Мои спутники пели и пели, пока я не завершил свой круг, потом мы с ликованием,— не проявляя его, однако,— зашагали из Аппингедама. Нет, мы не стали там обедать, не дали возможности городу Аппингедаму заработать, хотя он первый из голландских городов столь щедро одарил нас! Мы не решились подсчитывать нашу выручку на виду у горожан, мне тоже на этот раз не хотелось выглядеть «алчным».

Я шагал рядом с Ацером, держа шляпу за сложенные вместе поля. А шляпа была тяжеленькая! Чувствовалось, что в ней кое-что есть!

Как только мы вышли за город, тут уж нас ничто не сдерживало, все спрыгнули в придорожную канаву и закричали:

— Считай, Ацер, считай!

Подсчитали. Оказалось, что за полчаса пения мы заработали двадцать семь гульденов шестьдесят два цента, а голландский гульден стоил дороже марки!

Все сияли и радостно глядели друг на друга, даже Младенцу не к чему было придраться.

— Если так пойдет дальше, мы притащим домой денег больше, чем взяли! — воскликнул кто-то.

— Спокойно! Спокойно! — призвал к порядку Ацер, в котором вдруг проснулся бережливый хозяин.— Перво-наперво надо отложить деньги на обратный путь. Если хорошо заработаем, поедем пароходом через залив Цуидерзе, вместо того чтобы идти в обход.
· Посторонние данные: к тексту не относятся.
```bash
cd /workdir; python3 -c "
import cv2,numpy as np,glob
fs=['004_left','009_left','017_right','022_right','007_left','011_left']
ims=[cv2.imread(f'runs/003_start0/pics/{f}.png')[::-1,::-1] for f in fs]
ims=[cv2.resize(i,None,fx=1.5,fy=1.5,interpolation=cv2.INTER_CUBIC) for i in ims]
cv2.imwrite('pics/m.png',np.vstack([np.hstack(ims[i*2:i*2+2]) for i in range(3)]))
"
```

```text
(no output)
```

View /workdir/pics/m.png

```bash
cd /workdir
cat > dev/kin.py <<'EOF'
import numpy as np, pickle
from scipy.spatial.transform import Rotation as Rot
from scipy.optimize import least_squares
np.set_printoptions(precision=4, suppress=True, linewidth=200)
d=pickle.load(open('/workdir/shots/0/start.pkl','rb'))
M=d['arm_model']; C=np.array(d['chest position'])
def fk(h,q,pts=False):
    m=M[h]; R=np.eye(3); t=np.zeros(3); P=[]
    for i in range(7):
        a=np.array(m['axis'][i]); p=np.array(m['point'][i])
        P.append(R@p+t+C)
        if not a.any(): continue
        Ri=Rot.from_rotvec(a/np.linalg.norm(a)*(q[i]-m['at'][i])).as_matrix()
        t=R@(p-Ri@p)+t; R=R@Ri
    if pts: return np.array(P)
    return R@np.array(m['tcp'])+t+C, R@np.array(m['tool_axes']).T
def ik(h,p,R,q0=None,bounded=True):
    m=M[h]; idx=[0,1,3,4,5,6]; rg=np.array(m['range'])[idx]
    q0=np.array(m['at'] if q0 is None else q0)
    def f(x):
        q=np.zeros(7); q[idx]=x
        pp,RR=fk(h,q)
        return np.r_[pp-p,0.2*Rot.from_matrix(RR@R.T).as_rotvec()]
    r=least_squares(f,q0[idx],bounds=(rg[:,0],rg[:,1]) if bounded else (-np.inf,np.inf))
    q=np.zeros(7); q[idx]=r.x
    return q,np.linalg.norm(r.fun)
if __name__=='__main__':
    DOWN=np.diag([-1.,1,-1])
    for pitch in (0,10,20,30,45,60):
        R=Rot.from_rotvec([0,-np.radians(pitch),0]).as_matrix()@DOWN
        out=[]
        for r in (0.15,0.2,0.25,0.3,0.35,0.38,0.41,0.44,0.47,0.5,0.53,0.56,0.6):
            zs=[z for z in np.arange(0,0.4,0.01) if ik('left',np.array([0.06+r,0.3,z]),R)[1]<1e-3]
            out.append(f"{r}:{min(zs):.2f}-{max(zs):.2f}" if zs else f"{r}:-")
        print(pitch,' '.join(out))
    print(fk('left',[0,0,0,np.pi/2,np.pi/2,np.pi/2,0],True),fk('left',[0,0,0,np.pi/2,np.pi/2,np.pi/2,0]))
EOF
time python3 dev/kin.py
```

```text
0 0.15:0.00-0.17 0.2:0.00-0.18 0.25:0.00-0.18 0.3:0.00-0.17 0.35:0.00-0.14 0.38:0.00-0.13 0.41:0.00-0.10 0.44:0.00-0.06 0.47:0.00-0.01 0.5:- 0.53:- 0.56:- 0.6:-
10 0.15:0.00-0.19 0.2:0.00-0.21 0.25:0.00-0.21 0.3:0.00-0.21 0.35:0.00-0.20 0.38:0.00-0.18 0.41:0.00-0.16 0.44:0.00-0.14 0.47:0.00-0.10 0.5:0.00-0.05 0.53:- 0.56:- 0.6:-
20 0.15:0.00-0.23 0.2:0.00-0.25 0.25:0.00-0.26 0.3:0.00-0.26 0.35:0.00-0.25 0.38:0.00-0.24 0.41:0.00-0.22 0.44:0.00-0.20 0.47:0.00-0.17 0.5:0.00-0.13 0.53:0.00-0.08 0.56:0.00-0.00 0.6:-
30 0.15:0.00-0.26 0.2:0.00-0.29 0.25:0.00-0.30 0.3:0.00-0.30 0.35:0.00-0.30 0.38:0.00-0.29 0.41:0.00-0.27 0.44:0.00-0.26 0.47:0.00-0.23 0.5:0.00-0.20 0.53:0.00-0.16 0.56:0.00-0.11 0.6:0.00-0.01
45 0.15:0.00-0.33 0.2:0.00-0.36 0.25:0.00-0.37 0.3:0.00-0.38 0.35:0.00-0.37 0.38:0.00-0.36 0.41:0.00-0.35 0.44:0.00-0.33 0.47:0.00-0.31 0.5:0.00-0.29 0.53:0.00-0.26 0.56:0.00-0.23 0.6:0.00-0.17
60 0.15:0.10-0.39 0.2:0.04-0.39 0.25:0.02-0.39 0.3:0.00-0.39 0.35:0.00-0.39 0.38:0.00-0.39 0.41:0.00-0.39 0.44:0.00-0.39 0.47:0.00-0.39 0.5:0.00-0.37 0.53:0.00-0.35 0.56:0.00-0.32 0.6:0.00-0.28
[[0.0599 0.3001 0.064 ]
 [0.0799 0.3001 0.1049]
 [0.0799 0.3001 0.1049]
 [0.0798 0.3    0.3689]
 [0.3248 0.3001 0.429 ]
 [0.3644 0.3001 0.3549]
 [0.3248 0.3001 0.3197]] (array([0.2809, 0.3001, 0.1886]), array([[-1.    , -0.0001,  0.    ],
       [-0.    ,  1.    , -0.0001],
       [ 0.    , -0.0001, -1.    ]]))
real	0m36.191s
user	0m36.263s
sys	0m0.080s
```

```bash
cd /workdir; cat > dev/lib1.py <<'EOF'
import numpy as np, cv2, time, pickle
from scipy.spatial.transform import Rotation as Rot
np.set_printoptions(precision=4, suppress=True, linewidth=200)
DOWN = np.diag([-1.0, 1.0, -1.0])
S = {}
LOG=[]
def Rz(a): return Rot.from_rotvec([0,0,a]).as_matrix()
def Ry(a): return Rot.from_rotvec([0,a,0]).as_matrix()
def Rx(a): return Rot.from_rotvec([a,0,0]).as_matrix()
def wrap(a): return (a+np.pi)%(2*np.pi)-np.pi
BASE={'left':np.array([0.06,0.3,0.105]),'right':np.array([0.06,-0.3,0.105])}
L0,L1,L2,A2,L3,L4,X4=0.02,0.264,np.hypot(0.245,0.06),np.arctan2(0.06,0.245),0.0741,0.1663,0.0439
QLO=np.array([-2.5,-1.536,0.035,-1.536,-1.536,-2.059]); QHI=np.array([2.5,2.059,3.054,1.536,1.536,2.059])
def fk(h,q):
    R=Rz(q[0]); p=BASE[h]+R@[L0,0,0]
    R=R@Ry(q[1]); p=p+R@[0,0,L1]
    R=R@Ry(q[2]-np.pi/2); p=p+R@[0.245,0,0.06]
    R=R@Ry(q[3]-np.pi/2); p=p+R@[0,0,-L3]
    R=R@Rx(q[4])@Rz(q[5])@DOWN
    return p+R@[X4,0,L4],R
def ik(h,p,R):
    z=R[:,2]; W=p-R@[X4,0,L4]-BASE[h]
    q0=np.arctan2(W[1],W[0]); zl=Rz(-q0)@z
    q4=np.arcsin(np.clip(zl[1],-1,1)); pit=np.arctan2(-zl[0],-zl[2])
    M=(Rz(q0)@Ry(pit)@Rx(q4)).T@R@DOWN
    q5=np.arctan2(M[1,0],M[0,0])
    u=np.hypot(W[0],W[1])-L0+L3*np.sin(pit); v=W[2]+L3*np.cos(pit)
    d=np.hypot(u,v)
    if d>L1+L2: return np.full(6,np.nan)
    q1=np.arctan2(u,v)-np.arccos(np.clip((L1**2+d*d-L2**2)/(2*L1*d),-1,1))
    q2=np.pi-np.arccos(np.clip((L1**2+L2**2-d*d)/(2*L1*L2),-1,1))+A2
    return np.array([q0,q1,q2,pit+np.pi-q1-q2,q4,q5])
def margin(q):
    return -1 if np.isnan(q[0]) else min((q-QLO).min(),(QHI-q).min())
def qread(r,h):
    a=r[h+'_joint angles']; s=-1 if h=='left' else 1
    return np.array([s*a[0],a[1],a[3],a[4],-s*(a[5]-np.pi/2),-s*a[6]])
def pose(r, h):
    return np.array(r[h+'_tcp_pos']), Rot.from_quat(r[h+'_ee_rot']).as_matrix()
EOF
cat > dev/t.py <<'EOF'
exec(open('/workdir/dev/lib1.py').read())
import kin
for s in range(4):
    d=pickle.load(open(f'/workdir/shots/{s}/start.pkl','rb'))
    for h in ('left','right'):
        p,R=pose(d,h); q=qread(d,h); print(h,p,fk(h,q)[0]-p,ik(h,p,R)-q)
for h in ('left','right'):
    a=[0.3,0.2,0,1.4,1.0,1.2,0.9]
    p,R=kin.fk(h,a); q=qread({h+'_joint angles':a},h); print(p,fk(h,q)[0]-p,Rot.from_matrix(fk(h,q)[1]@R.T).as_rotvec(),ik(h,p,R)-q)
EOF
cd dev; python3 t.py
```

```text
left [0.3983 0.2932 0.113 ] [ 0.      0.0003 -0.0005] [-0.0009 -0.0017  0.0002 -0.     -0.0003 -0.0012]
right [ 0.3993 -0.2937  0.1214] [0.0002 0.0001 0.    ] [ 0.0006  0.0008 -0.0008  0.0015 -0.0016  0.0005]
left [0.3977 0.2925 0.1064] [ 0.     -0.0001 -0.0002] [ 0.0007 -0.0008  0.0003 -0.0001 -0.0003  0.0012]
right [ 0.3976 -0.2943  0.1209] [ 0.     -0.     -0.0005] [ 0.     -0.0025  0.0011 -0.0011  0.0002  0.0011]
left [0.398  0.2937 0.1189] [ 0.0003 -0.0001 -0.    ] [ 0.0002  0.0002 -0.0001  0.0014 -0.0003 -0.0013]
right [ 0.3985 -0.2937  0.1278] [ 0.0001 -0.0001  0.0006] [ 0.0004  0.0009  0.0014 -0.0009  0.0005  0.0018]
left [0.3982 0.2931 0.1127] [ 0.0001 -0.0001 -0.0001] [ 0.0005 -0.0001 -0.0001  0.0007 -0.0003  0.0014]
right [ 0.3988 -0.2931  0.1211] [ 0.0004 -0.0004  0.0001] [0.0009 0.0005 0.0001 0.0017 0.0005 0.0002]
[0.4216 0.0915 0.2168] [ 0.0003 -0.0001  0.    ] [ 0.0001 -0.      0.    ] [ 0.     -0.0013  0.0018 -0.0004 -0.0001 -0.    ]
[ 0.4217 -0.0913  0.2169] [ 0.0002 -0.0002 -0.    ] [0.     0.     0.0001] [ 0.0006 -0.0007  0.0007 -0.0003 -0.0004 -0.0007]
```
Тем самым сэкономим три дня, которые проведем в Амстердаме, что будет тоже недешево...

Все заботы и тревоги как рукой сняло. Съестное было так дешево, да и нередко доставалось нам даром! Эти голландцы и в самом деле оказались щедрым народом! Чутье Ацера не подвело, почти каждый хозяин, не задумываясь, усаживал к себе за стол четырнадцать обжор. С концертами и дальше все обстояло хорошо. Мы заработали много денег, но и растранжирили их, конечно, так что домой вернулись отнюдь не богачами.

Отец, когда я потом рассказывал ему о наших концертах и о том, как я собирал деньги, лишь покачивал головой. Разумеется, отца несколько покоробило, что его старший сын, словно какой-нибудь нищий музыкант, со шляпой в руке собирал подаяние на улицах и площадях! Но в конце концов он все же улыбнулся. Вероятно, он счел полезным, что вечный мечтатель хоть разок вкусил реальной жизни! Ведь как часто мне приходилось слышать дома от родителей и сестер: «Опять замечтался!» — когда я не отвечал на их вопросы.

Во время путешествия мне не довелось увидеть ни красивых зданий, ни музеев, ни картин, которыми так богаты Нидерланды. Мы бродили, не отягощая себя школьными знаниями и без какой-либо тяги к просвещению. Наши глаза еще не открылись для этих красот, а весельчак Ацер, пожалуй, не являлся тем человеком, который мог бы открыть их. Никаких достопримечательностей я не помню.